As you will see at the end, I do think we can have all of these things in a way which feels coherent, naturally powerful and manageable for teachers, and which creates the best long-term outcomes for our pupils.

To build this point I’m going to pull together multiple strands of thought about differentiation before proposing several additional ways of looking at the matter which I’ve not really seen elsewhere.

To start then…

I’ve recently rescued a tree which was being strangled by our front hedge. Ever since we moved here it’s looked a mess, and in the summer the separate parts are hard to distinguish. The hedge part is evergreen but the main tree isn’t, so I grabbed the opportunity to cut the hedge back while everything was more obvious. I’ve now realised what an excellent shape the main tree really has!

This is how I currently view the overall notion of differentiation, and by this I mean the following depiction (which you may consider a caricature) :

  • Above and beyond children with persistent Special Educational Needs, the fact that every child is unique means that in any mainstream classroom, even setted ones, you should be seeking to create 3 or more streams of differentiated activities and this should theoretically persist no matter how small your class gets.
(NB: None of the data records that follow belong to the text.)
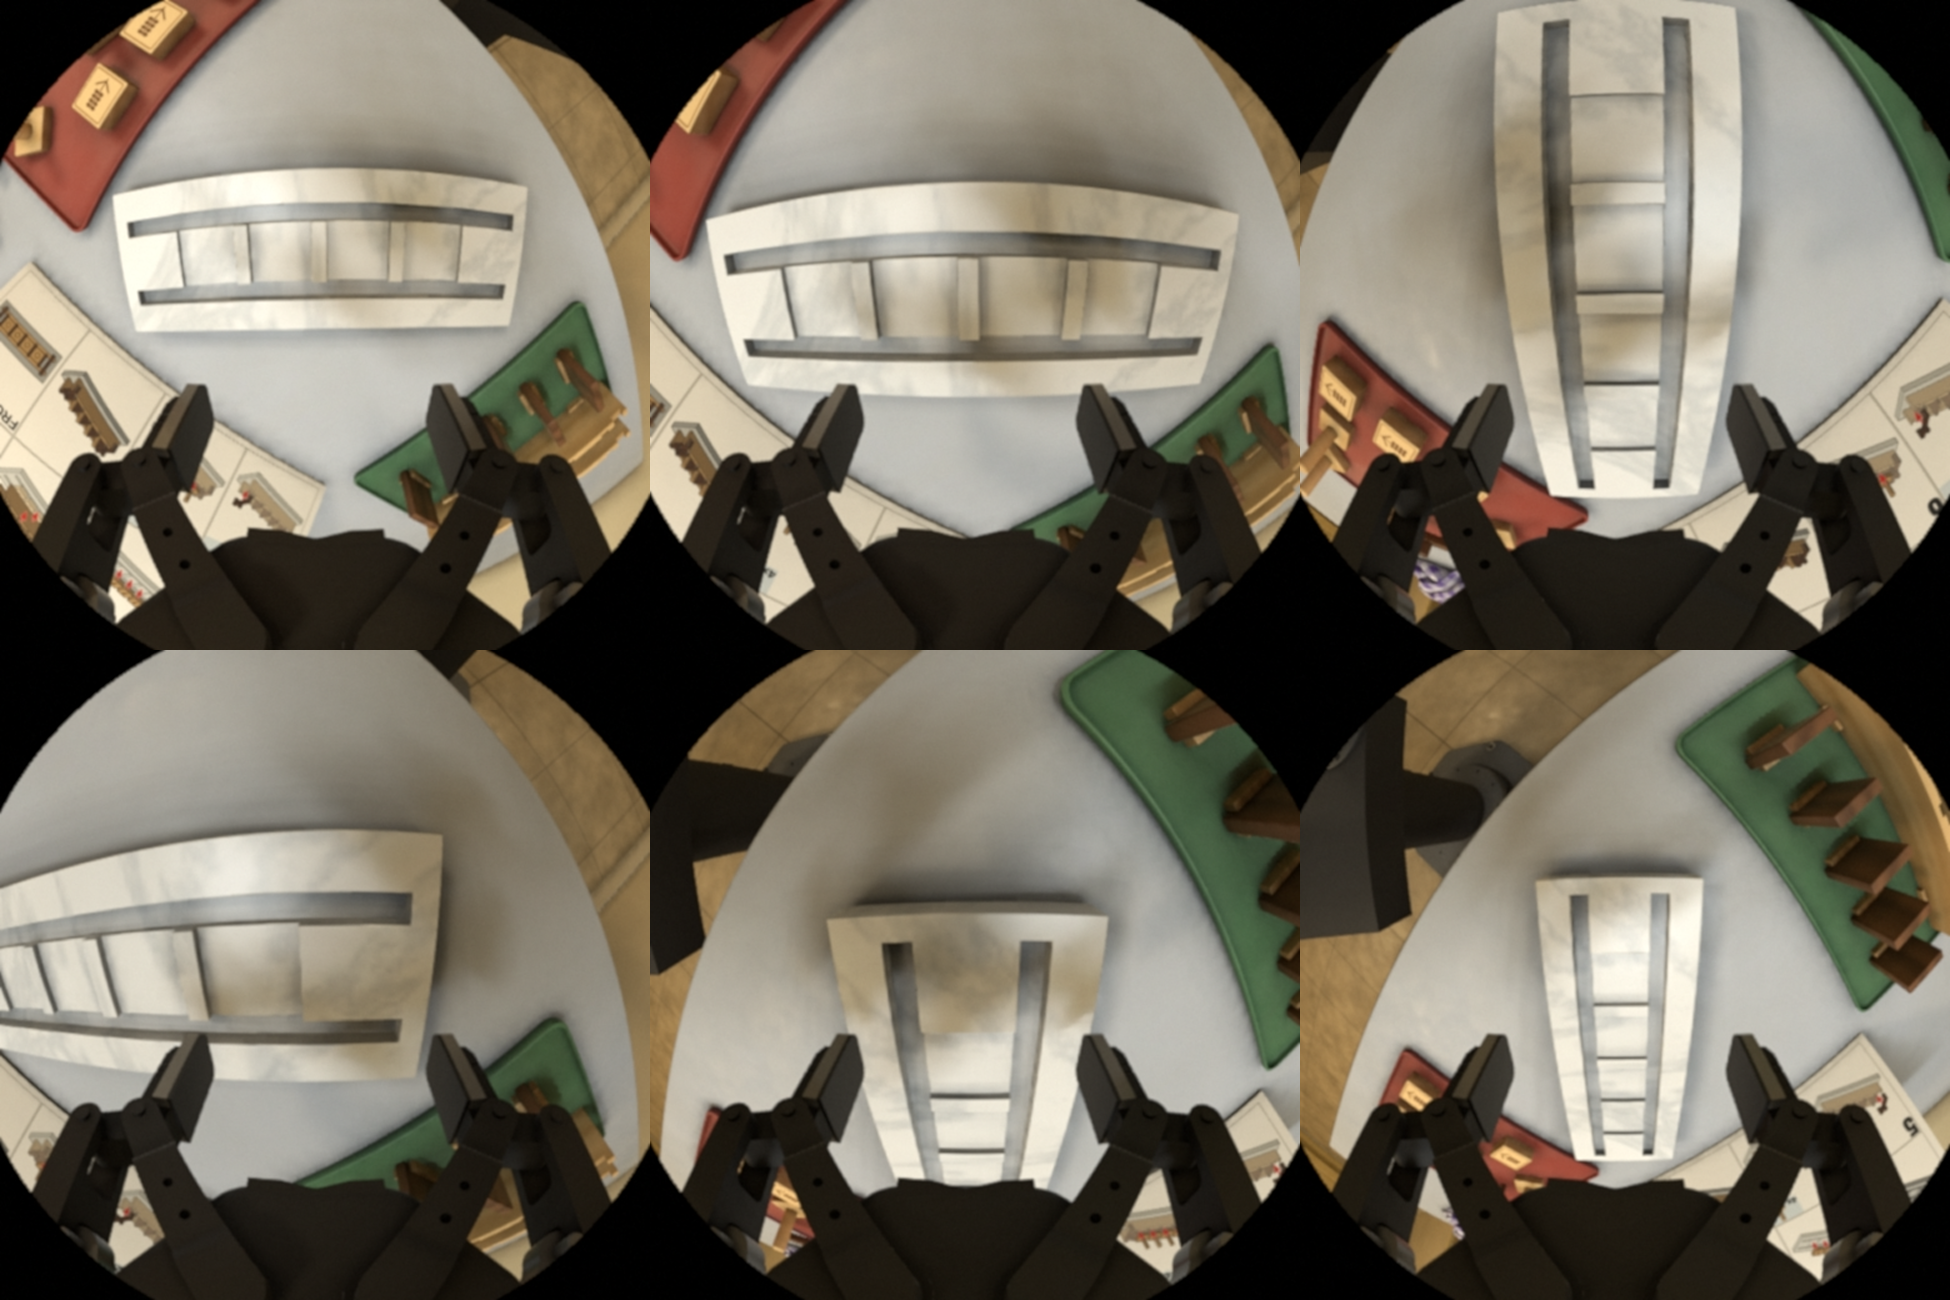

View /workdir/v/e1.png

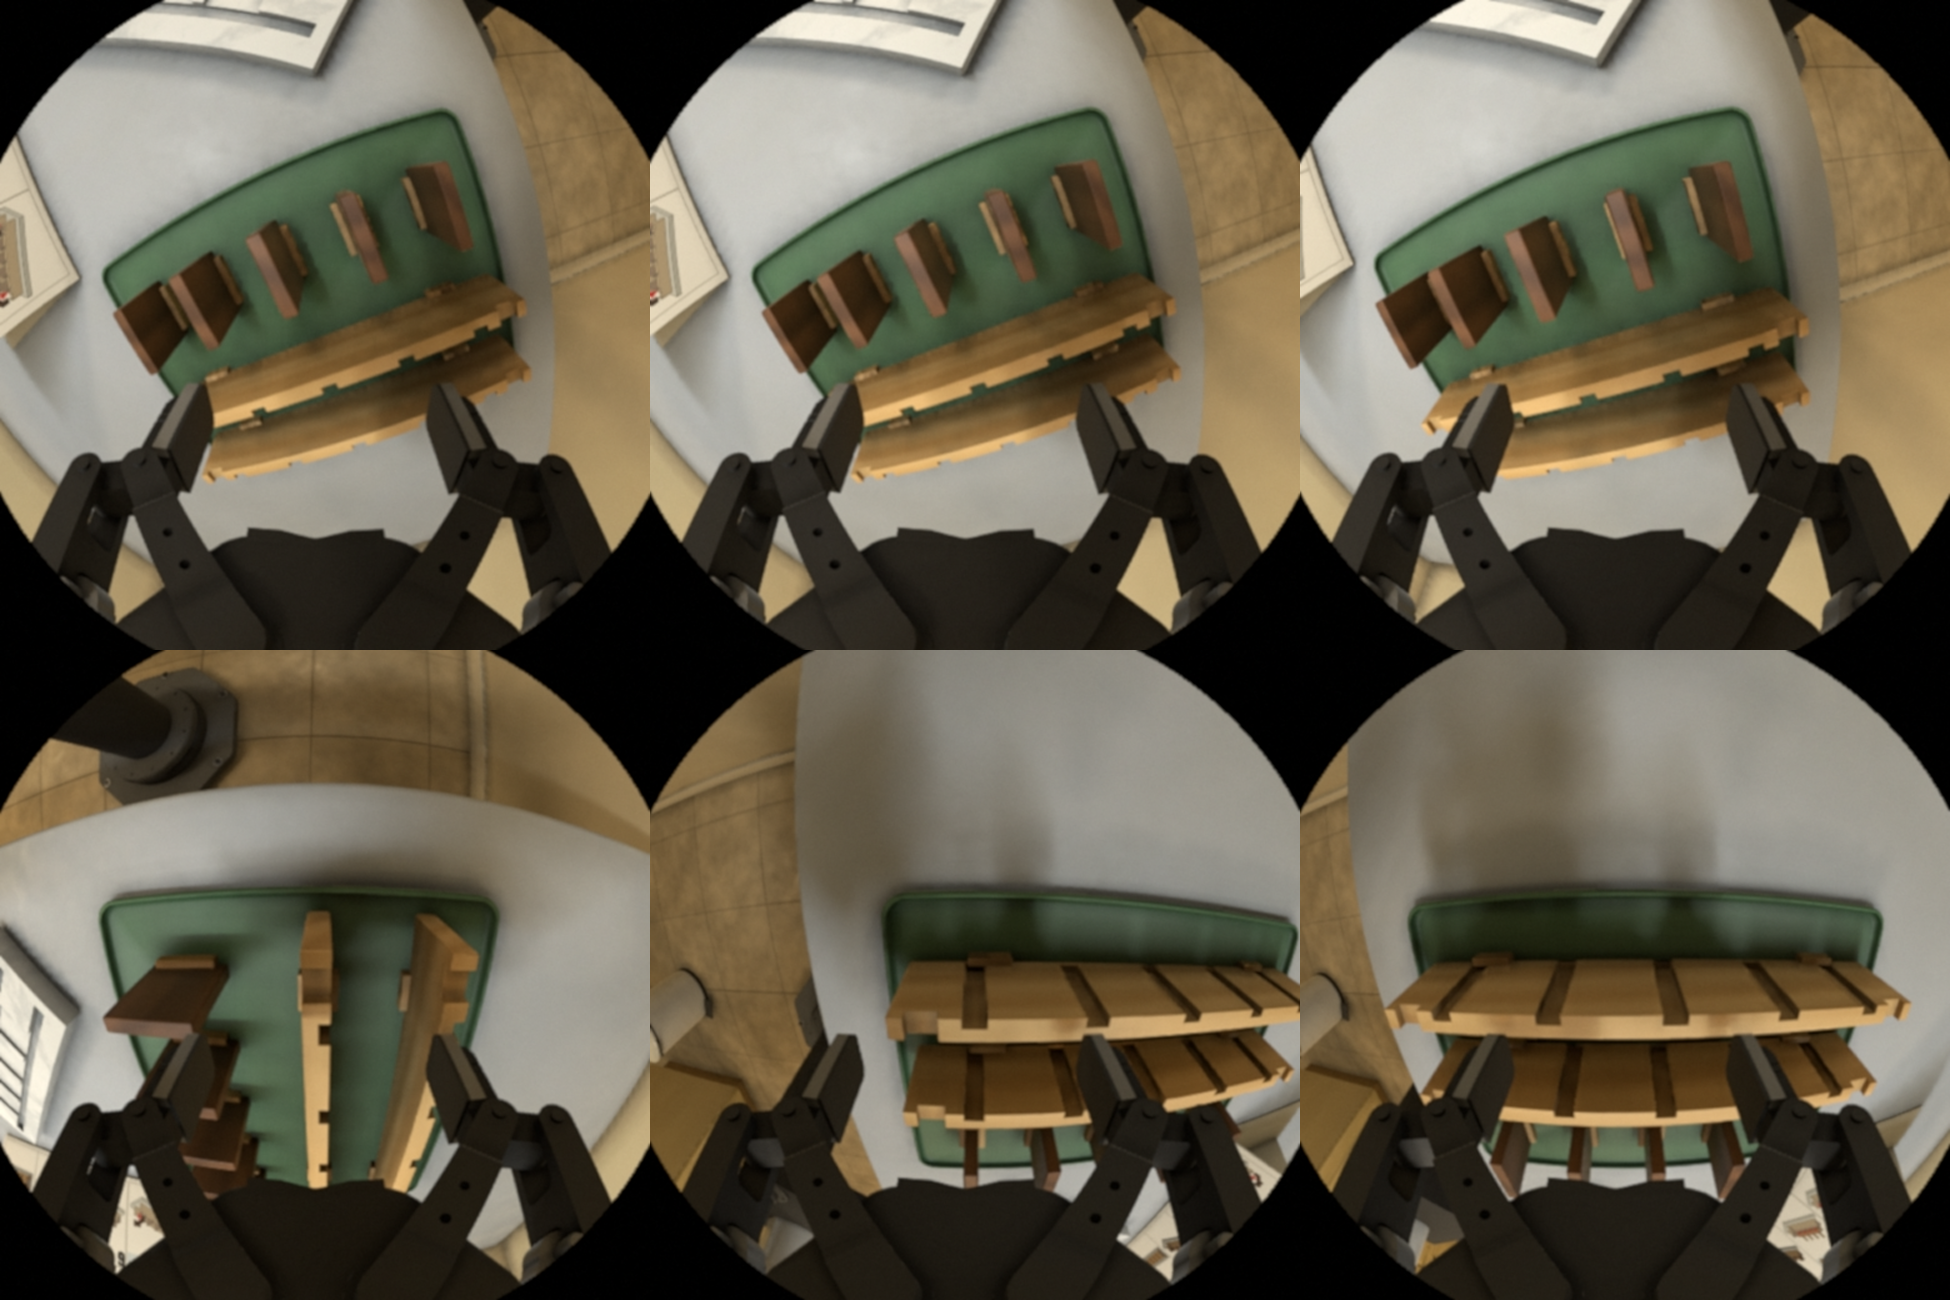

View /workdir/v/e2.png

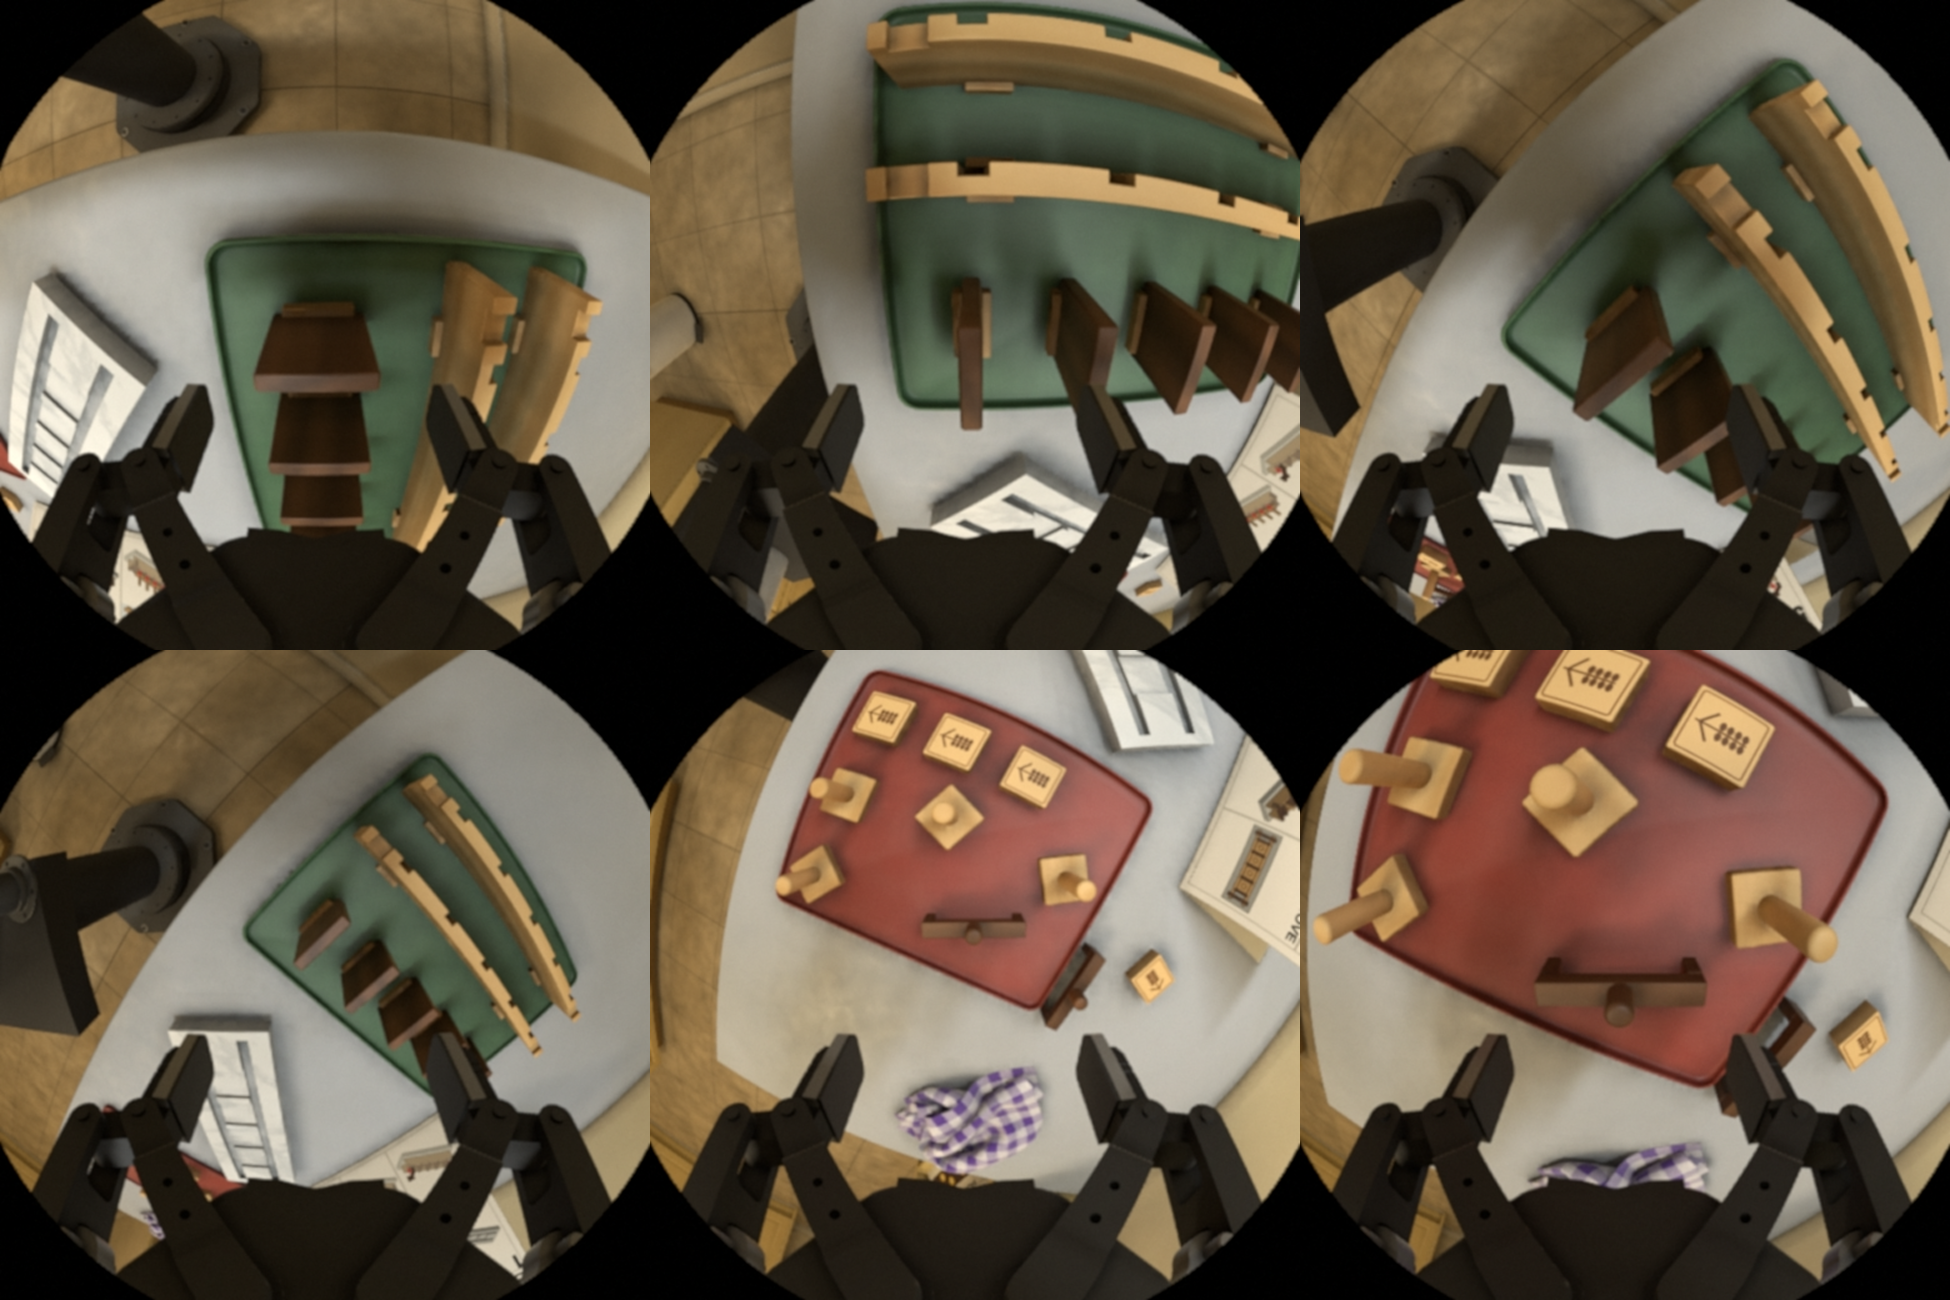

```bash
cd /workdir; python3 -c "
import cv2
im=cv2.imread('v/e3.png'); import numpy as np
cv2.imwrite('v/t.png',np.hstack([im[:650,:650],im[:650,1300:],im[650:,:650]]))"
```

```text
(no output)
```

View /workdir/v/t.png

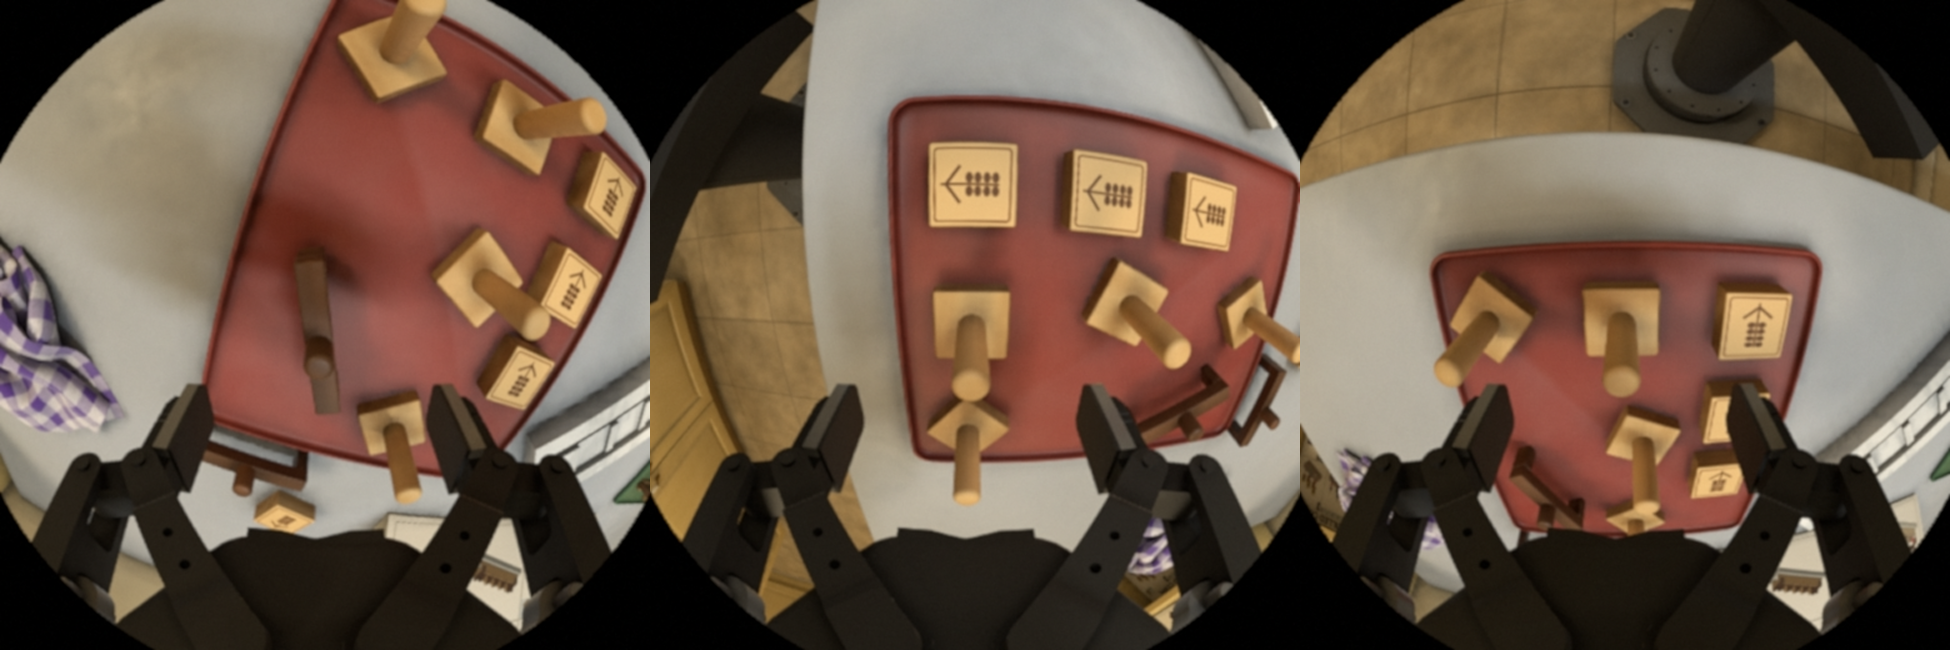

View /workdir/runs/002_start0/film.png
If you’re not doing this, then many of your children will not be learning as well as they could be.

The notion goes further than just this of course. As Sue Cowley puts it in the introduction to her “7 T’s of Practical Differentiation”:

“Children really do come in all shapes and sizes. When we talk about ‘difference’, we mean so much more than just different ability levels. The children in your class will have different cultural or social backgrounds, different levels of listening skills, different interests, different stages of written and spoken English, different kinds of motivation, different speeds of work, different maturity levels, different physical or psychological needs, and so on.”

What kind of heartless teachers wouldn’t aspire to take account of all this…?!

Now, I know I’m not alone in rarely feeling completely at ease with the implementation of this. It’s always managed to make me feel inadequate one way or another. Indeed, it almost feels like it is designed to make teachers feel inadequate – that there is always more that you could do if you were good enough – no matter how hard you try.

All over the internet and the publishing world are attempts to rescue teachers from differentiation angst – to make the whole thing seem a little more manageable. They all bring something of use, but even so…  I can’t escape the thought that there’s actually something fundamentally wrong with the dominant philosophy; something which has grown up so tightly amongst its branches that it seems invisible to us, but that – if we could just identify it and strip it out – then we could gain a guilt-free skip in our step and a genuinely fruitful pedagogy.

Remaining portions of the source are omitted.